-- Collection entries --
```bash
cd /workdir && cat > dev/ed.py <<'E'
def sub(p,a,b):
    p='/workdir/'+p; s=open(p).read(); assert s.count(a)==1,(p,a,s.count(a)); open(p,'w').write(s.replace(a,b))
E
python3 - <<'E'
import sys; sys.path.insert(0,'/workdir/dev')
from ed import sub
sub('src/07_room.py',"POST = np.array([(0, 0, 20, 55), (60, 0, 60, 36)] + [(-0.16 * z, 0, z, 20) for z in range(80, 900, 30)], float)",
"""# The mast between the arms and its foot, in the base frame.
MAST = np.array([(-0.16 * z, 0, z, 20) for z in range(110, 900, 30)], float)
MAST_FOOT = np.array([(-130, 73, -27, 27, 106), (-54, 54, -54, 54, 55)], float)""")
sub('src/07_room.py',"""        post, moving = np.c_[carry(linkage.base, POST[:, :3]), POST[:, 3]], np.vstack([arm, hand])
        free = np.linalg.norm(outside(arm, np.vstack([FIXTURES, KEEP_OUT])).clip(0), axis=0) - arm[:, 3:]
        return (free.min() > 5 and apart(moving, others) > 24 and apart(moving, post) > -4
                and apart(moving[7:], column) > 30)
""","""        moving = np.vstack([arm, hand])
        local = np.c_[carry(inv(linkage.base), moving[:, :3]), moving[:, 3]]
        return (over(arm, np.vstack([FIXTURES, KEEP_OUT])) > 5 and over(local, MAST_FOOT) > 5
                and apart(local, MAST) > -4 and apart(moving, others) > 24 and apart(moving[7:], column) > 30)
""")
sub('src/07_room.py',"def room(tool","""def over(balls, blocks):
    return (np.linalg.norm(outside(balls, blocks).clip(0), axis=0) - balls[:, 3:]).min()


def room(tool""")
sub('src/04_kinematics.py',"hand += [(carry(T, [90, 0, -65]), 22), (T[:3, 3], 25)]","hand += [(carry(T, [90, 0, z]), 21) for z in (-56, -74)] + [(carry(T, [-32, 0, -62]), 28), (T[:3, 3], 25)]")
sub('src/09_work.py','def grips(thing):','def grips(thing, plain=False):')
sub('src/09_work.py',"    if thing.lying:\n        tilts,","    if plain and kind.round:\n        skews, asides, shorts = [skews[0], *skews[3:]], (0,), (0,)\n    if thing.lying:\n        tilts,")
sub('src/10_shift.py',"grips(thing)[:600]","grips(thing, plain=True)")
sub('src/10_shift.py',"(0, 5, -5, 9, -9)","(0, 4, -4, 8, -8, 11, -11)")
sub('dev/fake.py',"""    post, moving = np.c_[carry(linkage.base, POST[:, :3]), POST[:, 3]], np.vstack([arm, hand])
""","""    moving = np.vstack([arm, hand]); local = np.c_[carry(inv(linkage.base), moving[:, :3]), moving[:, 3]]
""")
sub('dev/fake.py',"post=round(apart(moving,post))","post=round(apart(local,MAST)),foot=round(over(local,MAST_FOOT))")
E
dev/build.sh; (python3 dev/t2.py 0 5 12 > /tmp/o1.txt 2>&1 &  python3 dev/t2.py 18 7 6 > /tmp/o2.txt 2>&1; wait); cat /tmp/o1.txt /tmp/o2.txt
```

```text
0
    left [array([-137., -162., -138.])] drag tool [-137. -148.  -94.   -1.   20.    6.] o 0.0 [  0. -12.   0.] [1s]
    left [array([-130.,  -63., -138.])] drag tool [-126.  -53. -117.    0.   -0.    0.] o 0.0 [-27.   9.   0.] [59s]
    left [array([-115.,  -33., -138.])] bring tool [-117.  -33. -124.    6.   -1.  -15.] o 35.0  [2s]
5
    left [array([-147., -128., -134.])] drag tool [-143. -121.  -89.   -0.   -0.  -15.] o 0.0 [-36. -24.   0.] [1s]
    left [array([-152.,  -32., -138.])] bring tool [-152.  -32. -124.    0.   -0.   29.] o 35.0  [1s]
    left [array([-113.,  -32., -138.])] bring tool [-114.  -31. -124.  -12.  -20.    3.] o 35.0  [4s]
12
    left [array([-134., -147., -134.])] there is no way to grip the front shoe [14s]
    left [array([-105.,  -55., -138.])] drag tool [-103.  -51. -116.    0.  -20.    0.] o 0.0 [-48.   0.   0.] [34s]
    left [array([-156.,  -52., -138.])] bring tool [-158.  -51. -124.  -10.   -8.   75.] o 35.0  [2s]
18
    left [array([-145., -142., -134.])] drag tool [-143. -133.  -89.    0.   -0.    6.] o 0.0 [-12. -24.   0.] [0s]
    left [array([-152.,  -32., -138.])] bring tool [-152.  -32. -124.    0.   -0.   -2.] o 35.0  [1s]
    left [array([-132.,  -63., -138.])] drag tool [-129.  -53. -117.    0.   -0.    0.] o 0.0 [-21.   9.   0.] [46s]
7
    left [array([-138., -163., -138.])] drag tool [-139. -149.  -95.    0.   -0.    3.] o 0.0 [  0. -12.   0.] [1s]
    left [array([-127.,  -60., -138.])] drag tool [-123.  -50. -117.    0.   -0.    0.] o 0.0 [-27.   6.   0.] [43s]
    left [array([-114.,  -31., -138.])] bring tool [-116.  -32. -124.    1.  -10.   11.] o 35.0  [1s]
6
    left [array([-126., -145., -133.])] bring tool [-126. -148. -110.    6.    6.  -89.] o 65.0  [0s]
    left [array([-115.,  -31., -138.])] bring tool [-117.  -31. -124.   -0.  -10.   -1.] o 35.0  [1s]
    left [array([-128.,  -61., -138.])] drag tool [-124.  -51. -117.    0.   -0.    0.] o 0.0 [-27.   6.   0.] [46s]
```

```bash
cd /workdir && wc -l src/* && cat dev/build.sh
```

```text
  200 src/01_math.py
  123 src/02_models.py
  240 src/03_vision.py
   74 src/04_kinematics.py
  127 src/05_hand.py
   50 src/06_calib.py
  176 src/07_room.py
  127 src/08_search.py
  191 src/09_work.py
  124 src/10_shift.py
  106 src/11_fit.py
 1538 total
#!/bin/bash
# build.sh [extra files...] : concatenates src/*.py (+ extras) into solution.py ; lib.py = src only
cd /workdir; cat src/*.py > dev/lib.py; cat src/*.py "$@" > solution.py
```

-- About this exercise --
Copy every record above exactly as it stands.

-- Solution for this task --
```bash
cd /workdir && cat > dev/ed.py <<'E'
def sub(p,a,b):
    p='/workdir/'+p; s=open(p).read(); assert s.count(a)==1,(p,a,s.count(a)); open(p,'w').write(s.replace(a,b))
E
python3 - <<'E'
import sys; sys.path.insert(0,'/workdir/dev')
from ed import sub
sub('src/07_room.py',"POST = np.array([(0, 0, 20, 55), (60, 0, 60, 36)] + [(-0.16 * z, 0, z, 20) for z in range(80, 900, 30)], float)",
"""# The mast between the arms and its foot, in the base frame.
MAST = np.array([(-0.16 * z, 0, z, 20) for z in range(110, 900, 30)], float)
MAST_FOOT = np.array([(-130, 73, -27, 27, 106), (-54, 54, -54, 54, 55)], float)""")
sub('src/07_room.py',"""        post, moving = np.c_[carry(linkage.base, POST[:, :3]), POST[:, 3]], np.vstack([arm, hand])
        free = np.linalg.norm(outside(arm, np.vstack([FIXTURES, KEEP_OUT])).clip(0), axis=0) - arm[:, 3:]
        return (free.min() > 5 and apart(moving, others) > 24 and apart(moving, post) > -4
                and apart(moving[7:], column) > 30)
""","""        moving = np.vstack([arm, hand])
        local = np.c_[carry(inv(linkage.base), moving[:, :3]), moving[:, 3]]
        return (over(arm, np.vstack([FIXTURES, KEEP_OUT])) > 5 and over(local, MAST_FOOT) > 5
                and apart(local, MAST) > -4 and apart(moving, others) > 24 and apart(moving[7:], column) > 30)
""")
sub('src/07_room.py',"def room(tool","""def over(balls, blocks):
    return (np.linalg.norm(outside(balls, blocks).clip(0), axis=0) - balls[:, 3:]).min()


def room(tool""")
sub('src/04_kinematics.py',"hand += [(carry(T, [90, 0, -65]), 22), (T[:3, 3], 25)]","hand += [(carry(T, [90, 0, z]), 21) for z in (-56, -74)] + [(carry(T, [-32, 0, -62]), 28), (T[:3, 3], 25)]")
sub('src/09_work.py','def grips(thing):','def grips(thing, plain=False):')
sub('src/09_work.py',"    if thing.lying:\n        tilts,","    if plain and kind.round:\n        skews, asides, shorts = [skews[0], *skews[3:]], (0,), (0,)\n    if thing.lying:\n        tilts,")
sub('src/10_shift.py',"grips(thing)[:600]","grips(thing, plain=True)")
sub('src/10_shift.py',"(0, 5, -5, 9, -9)","(0, 4, -4, 8, -8, 11, -11)")
sub('dev/fake.py',"""    post, moving = np.c_[carry(linkage.base, POST[:, :3]), POST[:, 3]], np.vstack([arm, hand])
""","""    moving = np.vstack([arm, hand]); local = np.c_[carry(inv(linkage.base), moving[:, :3]), moving[:, 3]]
""")
sub('dev/fake.py',"post=round(apart(moving,post))","post=round(apart(local,MAST)),foot=round(over(local,MAST_FOOT))")
E
dev/build.sh; (python3 dev/t2.py 0 5 12 > /tmp/o1.txt 2>&1 &  python3 dev/t2.py 18 7 6 > /tmp/o2.txt 2>&1; wait); cat /tmp/o1.txt /tmp/o2.txt
```

```text
0
    left [array([-137., -162., -138.])] drag tool [-137. -148.  -94.   -1.   20.    6.] o 0.0 [  0. -12.   0.] [1s]
    left [array([-130.,  -63., -138.])] drag tool [-126.  -53. -117.    0.   -0.    0.] o 0.0 [-27.   9.   0.] [59s]
    left [array([-115.,  -33., -138.])] bring tool [-117.  -33. -124.    6.   -1.  -15.] o 35.0  [2s]
5
    left [array([-147., -128., -134.])] drag tool [-143. -121.  -89.   -0.   -0.  -15.] o 0.0 [-36. -24.   0.] [1s]
    left [array([-152.,  -32., -138.])] bring tool [-152.  -32. -124.    0.   -0.   29.] o 35.0  [1s]
    left [array([-113.,  -32., -138.])] bring tool [-114.  -31. -124.  -12.  -20.    3.] o 35.0  [4s]
12
    left [array([-134., -147., -134.])] there is no way to grip the front shoe [14s]
    left [array([-105.,  -55., -138.])] drag tool [-103.  -51. -116.    0.  -20.    0.] o 0.0 [-48.   0.   0.] [34s]
    left [array([-156.,  -52., -138.])] bring tool [-158.  -51. -124.  -10.   -8.   75.] o 35.0  [2s]
18
    left [array([-145., -142., -134.])] drag tool [-143. -133.  -89.    0.   -0.    6.] o 0.0 [-12. -24.   0.] [0s]
    left [array([-152.,  -32., -138.])] bring tool [-152.  -32. -124.    0.   -0.   -2.] o 35.0  [1s]
    left [array([-132.,  -63., -138.])] drag tool [-129.  -53. -117.    0.   -0.    0.] o 0.0 [-21.   9.   0.] [46s]
7
    left [array([-138., -163., -138.])] drag tool [-139. -149.  -95.    0.   -0.    3.] o 0.0 [  0. -12.   0.] [1s]
    left [array([-127.,  -60., -138.])] drag tool [-123.  -50. -117.    0.   -0.    0.] o 0.0 [-27.   6.   0.] [43s]
    left [array([-114.,  -31., -138.])] bring tool [-116.  -32. -124.    1.  -10.   11.] o 35.0  [1s]
6
    left [array([-126., -145., -133.])] bring tool [-126. -148. -110.    6.    6.  -89.] o 65.0  [0s]
    left [array([-115.,  -31., -138.])] bring tool [-117.  -31. -124.   -0.  -10.   -1.] o 35.0  [1s]
    left [array([-128.,  -61., -138.])] drag tool [-124.  -51. -117.    0.   -0.    0.] o 0.0 [-27.   6.   0.] [46s]
```

```bash
cd /workdir && wc -l src/* && cat dev/build.sh
```

```text
  200 src/01_math.py
  123 src/02_models.py
  240 src/03_vision.py
   74 src/04_kinematics.py
  127 src/05_hand.py
   50 src/06_calib.py
  176 src/07_room.py
  127 src/08_search.py
  191 src/09_work.py
  124 src/10_shift.py
  106 src/11_fit.py
 1538 total
#!/bin/bash
# build.sh [extra files...] : concatenates src/*.py (+ extras) into solution.py ; lib.py = src only
cd /workdir; cat src/*.py > dev/lib.py; cat src/*.py "$@" > solution.py
```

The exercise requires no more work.